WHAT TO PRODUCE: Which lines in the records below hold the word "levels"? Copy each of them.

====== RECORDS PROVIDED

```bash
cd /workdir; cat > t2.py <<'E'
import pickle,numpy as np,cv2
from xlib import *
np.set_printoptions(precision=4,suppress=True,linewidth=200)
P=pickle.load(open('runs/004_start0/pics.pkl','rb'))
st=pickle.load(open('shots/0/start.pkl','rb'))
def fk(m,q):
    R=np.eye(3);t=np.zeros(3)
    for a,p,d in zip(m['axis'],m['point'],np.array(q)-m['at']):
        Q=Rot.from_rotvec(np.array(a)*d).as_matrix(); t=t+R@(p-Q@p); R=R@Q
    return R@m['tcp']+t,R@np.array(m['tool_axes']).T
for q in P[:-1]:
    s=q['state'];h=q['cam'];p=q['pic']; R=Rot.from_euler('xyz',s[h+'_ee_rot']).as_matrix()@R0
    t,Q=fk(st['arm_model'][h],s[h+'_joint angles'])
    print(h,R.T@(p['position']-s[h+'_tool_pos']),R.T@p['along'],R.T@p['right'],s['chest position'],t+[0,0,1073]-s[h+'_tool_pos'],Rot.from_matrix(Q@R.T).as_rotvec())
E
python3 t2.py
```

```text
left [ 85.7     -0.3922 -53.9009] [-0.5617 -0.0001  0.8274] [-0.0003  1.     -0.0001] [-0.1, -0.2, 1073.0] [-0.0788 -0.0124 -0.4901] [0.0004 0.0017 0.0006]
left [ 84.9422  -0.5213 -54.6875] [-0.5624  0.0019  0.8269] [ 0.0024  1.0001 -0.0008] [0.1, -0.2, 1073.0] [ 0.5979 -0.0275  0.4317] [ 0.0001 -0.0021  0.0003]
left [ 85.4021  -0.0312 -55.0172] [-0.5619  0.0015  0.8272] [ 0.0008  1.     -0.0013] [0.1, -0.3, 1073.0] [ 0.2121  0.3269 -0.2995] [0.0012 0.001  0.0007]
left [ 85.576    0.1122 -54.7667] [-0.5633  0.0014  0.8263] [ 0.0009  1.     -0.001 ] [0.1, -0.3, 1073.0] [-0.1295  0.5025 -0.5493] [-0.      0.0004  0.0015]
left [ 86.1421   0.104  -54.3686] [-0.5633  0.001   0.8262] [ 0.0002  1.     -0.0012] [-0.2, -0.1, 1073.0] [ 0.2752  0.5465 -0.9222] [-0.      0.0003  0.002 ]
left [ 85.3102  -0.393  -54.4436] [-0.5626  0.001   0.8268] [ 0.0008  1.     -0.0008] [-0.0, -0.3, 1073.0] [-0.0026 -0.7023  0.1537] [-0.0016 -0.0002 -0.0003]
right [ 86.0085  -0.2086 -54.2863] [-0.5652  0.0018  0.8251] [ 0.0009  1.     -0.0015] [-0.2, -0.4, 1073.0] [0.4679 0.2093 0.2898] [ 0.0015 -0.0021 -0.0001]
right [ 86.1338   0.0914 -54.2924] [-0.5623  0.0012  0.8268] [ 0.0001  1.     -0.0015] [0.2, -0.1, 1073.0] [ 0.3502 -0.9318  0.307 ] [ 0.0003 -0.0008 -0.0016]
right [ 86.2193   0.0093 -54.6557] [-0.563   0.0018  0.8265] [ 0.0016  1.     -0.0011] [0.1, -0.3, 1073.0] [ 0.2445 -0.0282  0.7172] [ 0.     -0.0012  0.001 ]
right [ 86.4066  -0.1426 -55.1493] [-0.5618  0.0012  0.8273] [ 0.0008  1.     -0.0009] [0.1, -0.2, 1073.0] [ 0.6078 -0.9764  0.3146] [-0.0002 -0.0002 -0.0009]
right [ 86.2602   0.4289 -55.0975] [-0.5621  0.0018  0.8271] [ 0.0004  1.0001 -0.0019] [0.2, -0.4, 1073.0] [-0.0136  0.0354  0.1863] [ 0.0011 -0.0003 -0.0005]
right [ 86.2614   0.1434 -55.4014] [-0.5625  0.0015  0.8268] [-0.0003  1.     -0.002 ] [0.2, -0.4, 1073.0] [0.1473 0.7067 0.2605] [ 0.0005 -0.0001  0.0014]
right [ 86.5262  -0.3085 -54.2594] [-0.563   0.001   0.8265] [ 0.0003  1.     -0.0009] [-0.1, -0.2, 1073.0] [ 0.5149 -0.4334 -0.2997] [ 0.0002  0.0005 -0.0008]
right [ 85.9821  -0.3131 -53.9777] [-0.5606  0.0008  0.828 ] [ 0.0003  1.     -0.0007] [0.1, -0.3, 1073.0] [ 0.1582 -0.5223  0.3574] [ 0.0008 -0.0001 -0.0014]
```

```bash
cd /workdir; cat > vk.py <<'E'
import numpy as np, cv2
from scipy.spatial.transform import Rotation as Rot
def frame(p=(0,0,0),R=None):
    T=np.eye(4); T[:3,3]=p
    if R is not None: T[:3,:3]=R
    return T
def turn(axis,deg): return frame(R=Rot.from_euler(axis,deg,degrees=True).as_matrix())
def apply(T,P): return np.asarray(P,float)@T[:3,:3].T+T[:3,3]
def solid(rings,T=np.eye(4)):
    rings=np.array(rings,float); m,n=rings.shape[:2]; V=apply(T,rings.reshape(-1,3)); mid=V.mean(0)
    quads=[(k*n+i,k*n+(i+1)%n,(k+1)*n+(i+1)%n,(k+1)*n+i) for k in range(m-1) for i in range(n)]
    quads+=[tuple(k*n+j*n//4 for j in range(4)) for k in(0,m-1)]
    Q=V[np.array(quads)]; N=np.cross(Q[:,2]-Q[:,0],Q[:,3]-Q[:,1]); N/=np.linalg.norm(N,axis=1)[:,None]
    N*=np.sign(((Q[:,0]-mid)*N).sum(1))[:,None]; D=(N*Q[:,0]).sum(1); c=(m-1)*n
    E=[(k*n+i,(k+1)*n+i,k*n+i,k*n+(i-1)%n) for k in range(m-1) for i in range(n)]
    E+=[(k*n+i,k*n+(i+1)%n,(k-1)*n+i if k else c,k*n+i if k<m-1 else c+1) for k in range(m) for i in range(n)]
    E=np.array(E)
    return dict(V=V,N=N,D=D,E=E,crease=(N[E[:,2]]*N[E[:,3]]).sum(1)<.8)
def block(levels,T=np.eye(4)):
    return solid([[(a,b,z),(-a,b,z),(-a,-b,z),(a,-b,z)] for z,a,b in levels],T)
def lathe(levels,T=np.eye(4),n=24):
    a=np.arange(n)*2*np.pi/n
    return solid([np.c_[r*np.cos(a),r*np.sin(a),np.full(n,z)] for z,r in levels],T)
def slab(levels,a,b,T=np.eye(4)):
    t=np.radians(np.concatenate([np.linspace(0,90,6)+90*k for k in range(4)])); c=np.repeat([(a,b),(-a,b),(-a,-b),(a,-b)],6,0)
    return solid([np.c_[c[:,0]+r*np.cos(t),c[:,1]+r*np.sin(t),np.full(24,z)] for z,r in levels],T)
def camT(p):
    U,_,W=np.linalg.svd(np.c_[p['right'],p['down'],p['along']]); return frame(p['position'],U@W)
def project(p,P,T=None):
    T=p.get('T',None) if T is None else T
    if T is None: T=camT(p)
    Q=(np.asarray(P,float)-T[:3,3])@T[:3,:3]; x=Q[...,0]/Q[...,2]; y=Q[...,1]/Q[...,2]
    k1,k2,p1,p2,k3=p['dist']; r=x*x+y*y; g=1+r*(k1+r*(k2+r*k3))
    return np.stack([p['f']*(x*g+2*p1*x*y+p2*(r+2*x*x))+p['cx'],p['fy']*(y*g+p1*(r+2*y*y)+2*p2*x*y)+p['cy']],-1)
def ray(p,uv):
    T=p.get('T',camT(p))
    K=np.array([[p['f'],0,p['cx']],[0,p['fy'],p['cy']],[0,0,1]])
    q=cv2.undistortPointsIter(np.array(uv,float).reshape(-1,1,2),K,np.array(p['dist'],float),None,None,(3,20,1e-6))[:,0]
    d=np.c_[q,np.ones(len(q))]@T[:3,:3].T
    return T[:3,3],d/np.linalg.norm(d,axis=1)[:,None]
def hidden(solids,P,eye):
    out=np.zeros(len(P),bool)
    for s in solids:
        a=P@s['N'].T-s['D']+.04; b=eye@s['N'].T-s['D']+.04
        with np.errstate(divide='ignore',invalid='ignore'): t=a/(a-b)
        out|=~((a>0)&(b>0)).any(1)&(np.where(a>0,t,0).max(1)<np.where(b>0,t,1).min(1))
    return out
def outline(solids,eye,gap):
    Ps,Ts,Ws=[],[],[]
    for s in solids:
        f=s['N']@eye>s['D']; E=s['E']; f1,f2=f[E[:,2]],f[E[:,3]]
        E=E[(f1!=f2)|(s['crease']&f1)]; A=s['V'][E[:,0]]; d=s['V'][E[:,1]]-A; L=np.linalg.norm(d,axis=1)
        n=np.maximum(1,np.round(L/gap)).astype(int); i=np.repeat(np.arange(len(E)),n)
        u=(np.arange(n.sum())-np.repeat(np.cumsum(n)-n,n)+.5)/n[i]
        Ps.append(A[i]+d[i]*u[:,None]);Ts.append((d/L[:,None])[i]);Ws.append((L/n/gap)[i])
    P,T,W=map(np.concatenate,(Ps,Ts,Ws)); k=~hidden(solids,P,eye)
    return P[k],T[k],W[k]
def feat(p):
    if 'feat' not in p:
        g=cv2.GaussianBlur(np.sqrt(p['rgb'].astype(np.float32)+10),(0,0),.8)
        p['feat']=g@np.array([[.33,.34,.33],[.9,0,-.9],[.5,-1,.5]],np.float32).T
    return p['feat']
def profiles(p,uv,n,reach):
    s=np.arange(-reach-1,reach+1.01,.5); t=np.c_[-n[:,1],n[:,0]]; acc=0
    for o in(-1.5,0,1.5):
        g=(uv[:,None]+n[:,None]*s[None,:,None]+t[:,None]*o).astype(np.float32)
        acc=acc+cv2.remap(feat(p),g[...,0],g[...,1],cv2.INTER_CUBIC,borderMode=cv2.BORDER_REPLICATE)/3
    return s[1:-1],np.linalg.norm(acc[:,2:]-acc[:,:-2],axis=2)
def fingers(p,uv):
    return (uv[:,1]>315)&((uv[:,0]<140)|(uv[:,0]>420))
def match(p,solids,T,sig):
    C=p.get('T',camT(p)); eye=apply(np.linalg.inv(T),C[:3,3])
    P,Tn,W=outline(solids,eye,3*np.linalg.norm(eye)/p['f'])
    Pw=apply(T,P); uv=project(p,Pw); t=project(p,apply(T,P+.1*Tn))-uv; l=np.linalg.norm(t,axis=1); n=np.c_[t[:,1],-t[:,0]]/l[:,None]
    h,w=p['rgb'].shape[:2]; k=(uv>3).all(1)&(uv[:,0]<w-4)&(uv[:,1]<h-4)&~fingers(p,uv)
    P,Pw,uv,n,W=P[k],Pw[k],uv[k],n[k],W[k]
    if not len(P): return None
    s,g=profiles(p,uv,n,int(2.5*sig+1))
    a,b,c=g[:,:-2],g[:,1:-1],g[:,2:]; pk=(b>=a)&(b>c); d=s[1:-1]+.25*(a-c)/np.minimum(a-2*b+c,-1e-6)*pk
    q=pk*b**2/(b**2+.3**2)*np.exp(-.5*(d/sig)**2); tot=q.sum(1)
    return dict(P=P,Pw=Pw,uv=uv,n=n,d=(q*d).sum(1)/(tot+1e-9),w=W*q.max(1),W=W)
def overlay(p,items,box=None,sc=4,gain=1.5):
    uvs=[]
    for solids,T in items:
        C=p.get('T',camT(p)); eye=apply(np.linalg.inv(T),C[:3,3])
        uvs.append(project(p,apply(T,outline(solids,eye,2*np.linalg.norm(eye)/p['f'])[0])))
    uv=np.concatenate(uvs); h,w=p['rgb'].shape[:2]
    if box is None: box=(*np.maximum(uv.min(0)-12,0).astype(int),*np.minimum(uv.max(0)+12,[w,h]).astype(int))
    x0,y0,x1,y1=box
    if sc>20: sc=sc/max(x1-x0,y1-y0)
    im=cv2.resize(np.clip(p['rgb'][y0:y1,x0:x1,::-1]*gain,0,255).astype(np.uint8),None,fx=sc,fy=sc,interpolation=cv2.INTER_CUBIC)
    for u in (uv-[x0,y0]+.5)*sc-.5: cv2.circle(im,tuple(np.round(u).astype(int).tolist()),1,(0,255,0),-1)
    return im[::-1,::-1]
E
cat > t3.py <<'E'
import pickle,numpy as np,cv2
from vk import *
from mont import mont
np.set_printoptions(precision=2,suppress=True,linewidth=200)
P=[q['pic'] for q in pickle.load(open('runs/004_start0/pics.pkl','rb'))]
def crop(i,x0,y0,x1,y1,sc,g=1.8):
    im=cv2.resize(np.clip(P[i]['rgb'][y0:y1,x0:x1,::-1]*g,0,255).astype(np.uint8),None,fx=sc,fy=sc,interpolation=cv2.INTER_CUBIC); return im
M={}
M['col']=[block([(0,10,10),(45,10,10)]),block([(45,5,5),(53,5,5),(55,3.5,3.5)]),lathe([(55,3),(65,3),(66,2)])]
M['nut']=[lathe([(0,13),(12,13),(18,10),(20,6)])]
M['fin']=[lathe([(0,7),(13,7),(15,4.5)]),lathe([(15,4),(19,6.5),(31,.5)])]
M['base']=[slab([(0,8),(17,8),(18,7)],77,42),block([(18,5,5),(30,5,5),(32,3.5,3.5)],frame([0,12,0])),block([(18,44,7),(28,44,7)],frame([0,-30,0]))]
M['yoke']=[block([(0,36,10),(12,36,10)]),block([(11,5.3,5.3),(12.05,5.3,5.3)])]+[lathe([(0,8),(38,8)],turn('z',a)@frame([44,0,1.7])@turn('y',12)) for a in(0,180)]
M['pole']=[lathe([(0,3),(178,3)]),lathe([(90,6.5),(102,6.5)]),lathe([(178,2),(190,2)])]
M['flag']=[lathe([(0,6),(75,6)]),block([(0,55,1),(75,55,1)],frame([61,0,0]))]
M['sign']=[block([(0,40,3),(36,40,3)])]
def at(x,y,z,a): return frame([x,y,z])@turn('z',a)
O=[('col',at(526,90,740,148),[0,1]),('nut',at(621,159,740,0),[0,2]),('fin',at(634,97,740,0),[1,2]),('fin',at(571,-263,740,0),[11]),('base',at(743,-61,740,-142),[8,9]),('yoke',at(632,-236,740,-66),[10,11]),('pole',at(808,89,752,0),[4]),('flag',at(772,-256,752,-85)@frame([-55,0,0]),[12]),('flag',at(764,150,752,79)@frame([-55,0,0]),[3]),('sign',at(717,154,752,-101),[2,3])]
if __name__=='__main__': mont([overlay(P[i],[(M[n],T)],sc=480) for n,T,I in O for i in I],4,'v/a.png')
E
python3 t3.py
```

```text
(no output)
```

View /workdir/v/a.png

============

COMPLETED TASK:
def block(levels,T=np.eye(4)):
    return solid([[(a,b,z),(-a,b,z),(-a,-b,z),(a,-b,z)] for z,a,b in levels],T)
def lathe(levels,T=np.eye(4),n=24):
    return solid([np.c_[r*np.cos(a),r*np.sin(a),np.full(n,z)] for z,r in levels],T)
def slab(levels,a,b,T=np.eye(4)):
    return solid([np.c_[c[:,0]+r*np.cos(t),c[:,1]+r*np.sin(t),np.full(24,z)] for z,r in levels],T)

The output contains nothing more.